Transylvania is the native land of independent, towering individuals. This is whence Sándor Kõrõsi Csoma started out toward the East, searching for the original home of the Hungarians and marooned in a mountain monastery in Tibet, uncovered the secrets of the Tibetan language, previously unknown in the West. It was in Transylvania that the son of Farkas Bolyai, János Bolyai, spent most of his life and "created a new world out of nothing" by independently delineating absolute geometry, anticipating most forcefully Einstein's theory of relativity. It was this land that Count Samu Teleki, the passionate hunter and explorer returned to from Africa, the only Hungarian traveler whose name is associated with the discovery of large tracts of "terra incognita". All were remarkable eccentrics, native geniuses of the forests and the crags.

Transylvania was an independent principality for barely 150 years and yet, in 1568, at the Diet in Torda, the assembled representatives enacted into law the principle of religious freedom, unprecedented in Europe at that time and for very many years thereafter. For the readers and movie-goers in Europe and around the world, Transylvania is the secret and mysterious refuge of Dracula, the monster hiding in the blood-stained ossuary of a casemated castle among the lightning-torn, ghost-ridden mountains. We consider Dracula as a specter born of a diseased imagination, and that is exactly what he is, although there are traces of a historic model for his existence.
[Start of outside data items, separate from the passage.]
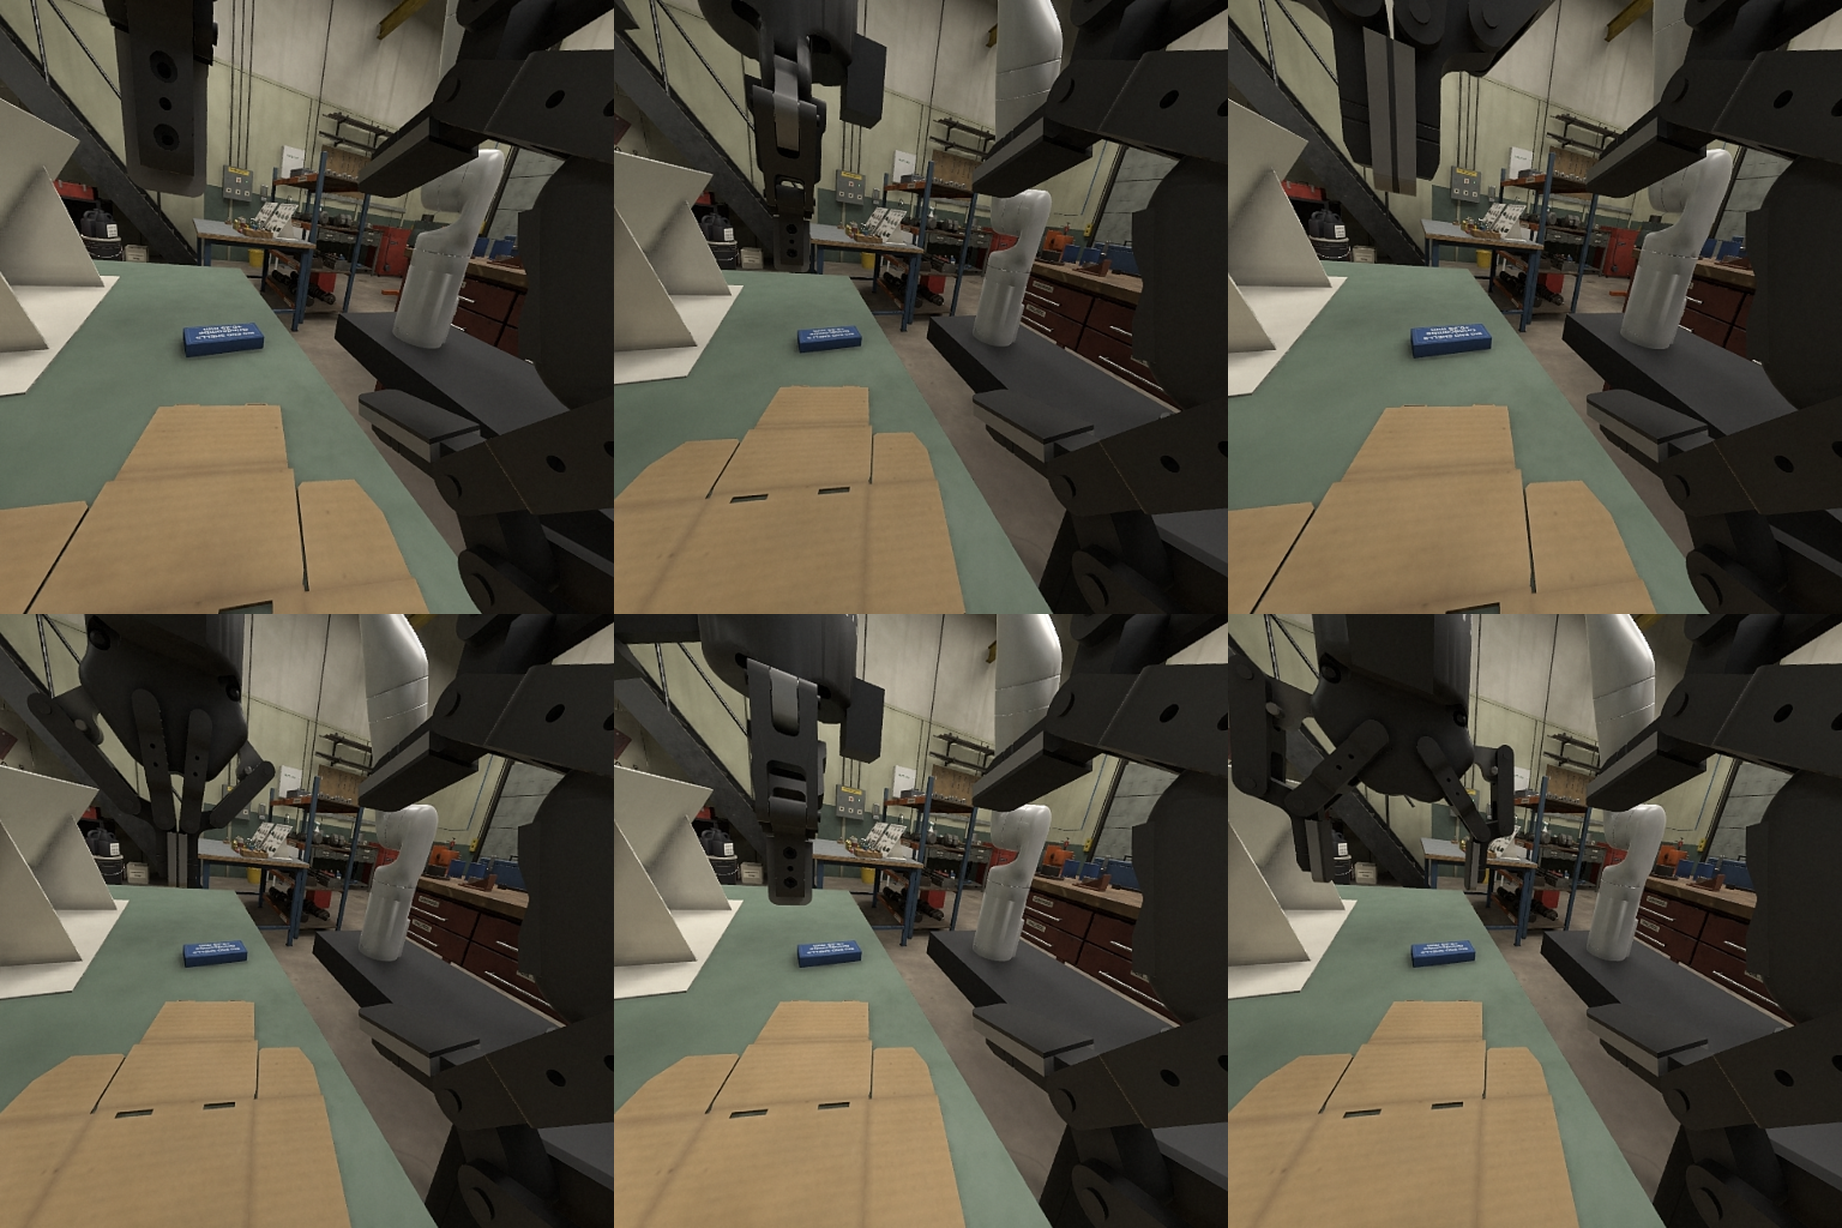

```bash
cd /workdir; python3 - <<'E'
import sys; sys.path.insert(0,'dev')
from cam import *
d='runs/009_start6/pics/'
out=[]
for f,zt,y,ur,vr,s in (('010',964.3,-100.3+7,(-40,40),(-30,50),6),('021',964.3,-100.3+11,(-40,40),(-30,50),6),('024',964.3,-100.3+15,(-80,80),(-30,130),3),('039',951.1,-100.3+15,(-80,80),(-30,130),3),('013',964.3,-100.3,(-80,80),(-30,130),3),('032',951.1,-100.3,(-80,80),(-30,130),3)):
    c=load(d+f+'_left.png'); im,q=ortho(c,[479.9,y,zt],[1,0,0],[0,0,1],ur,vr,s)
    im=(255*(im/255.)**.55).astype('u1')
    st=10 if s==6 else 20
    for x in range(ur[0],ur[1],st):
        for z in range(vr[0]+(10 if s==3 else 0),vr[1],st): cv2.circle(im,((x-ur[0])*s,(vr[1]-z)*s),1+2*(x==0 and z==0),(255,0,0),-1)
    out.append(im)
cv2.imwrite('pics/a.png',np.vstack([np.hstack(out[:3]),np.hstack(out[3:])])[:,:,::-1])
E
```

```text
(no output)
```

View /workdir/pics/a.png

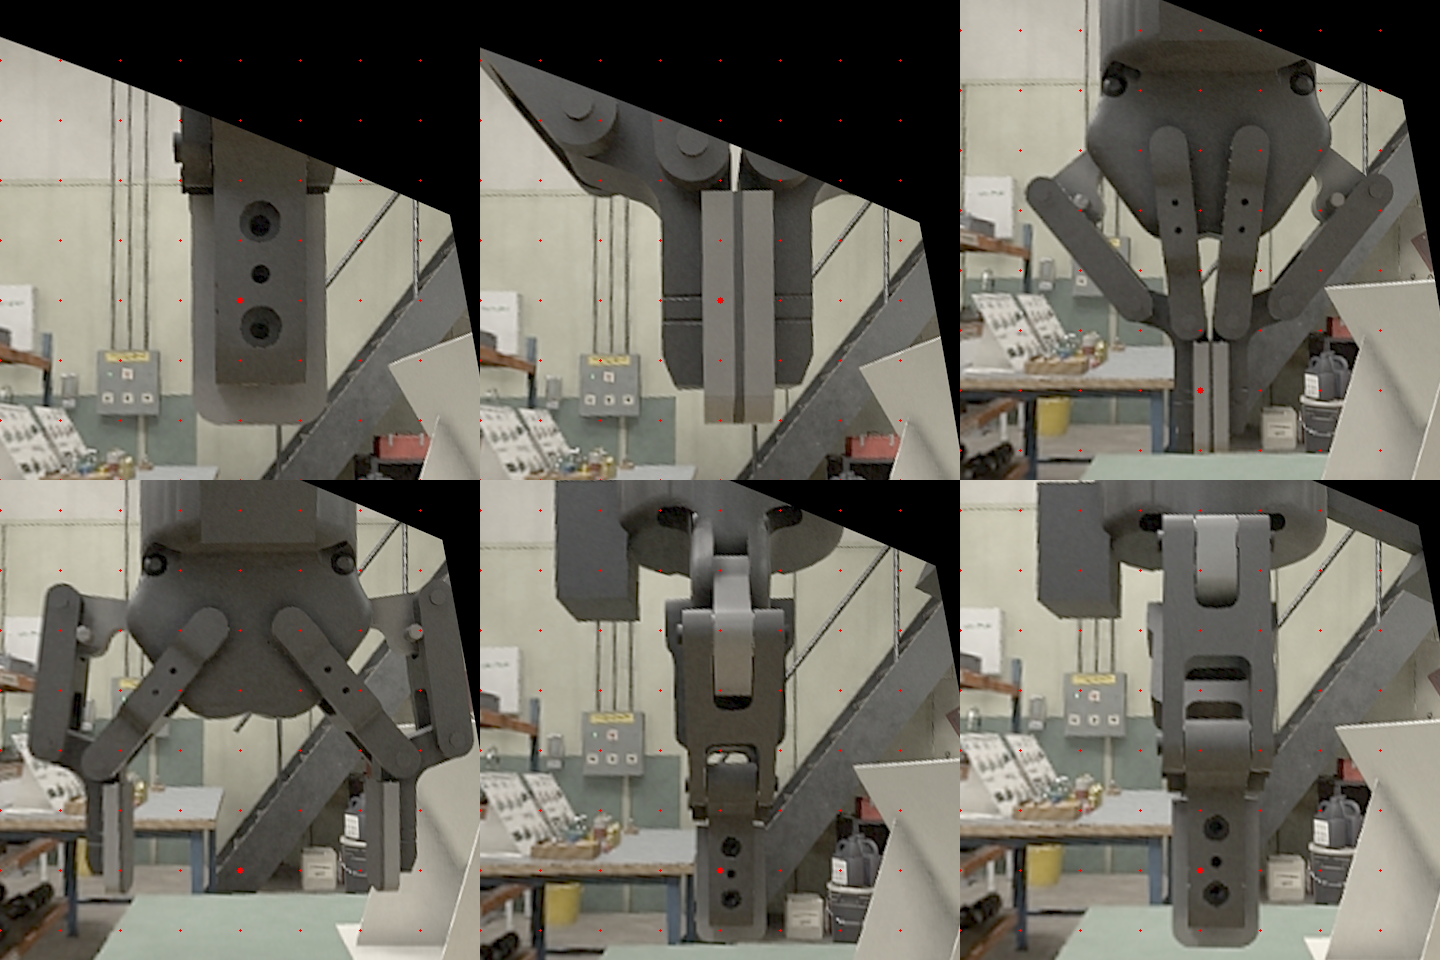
In one of the most beautiful Székely ballads, the masons were unable to keep the walls of Déva castle from crumbling until they drained the unresisting wife of mason Kelemen of all her blood, burned her lily-white body and mixed her ashes with the mortar. Then and only then would the stones hold and the walls rise. Béla Bartók drew many of his ideas from Transylvanian, Hungarian and Romanian folklore. His opera, "Bluebeard's Castle", with all of Bluebeard's former wives immured in their rooms, takes place among the mountains of Transylvania. One thing is certain: the soil of Transylvania has always produced more myths than wheat. Among the fateful storms of history and in the frequent famines, only a people having a rich and vivid imagination could survive. In the recent past, Transylvania again became the center of a fiction that must be classified as a myth. The Romanian ethnic group, late in developing into a nation and into a realm, based its national pride on its mid-Balkan roots and made the hypothesis of the continuous evolution of its Daco-Roman descent not only a part of, but the actual basis of its national and popular ideology.

The borders of Transylvania can be determined accurately by the geography of its mountains and rivers, both historically and administratively. Politically and ethnically, however, in the present Romania, these borders are more uncertain, more vague and in fact are forcibly obscured and eliminated . For a millennium the early Slavic and other nationalities were accommodated roughly in this sequence -- Hungarian, Saxon, and Romanian people. Even though there were numerous conflicts among them, they coexisted so that again and again there was hope for tolerance and for a joint development so essential for mutual advantage. Yet, in this century and, particularly, during the second half of this century, there was a sharp increase in the Romanian endeavors toward the complete assimilation or annihilation of the Hungarian, Saxon and other extra-Transylvanian Romanian nationalities. This created a serious crisis affecting all of Europe. Transylvania was called a "Fairy Garden" and was considered an experiment in the history of East-Central Europe. In fact, more frequently, it was a small but threatening, inflamed and purulent wound on the body that was Europe.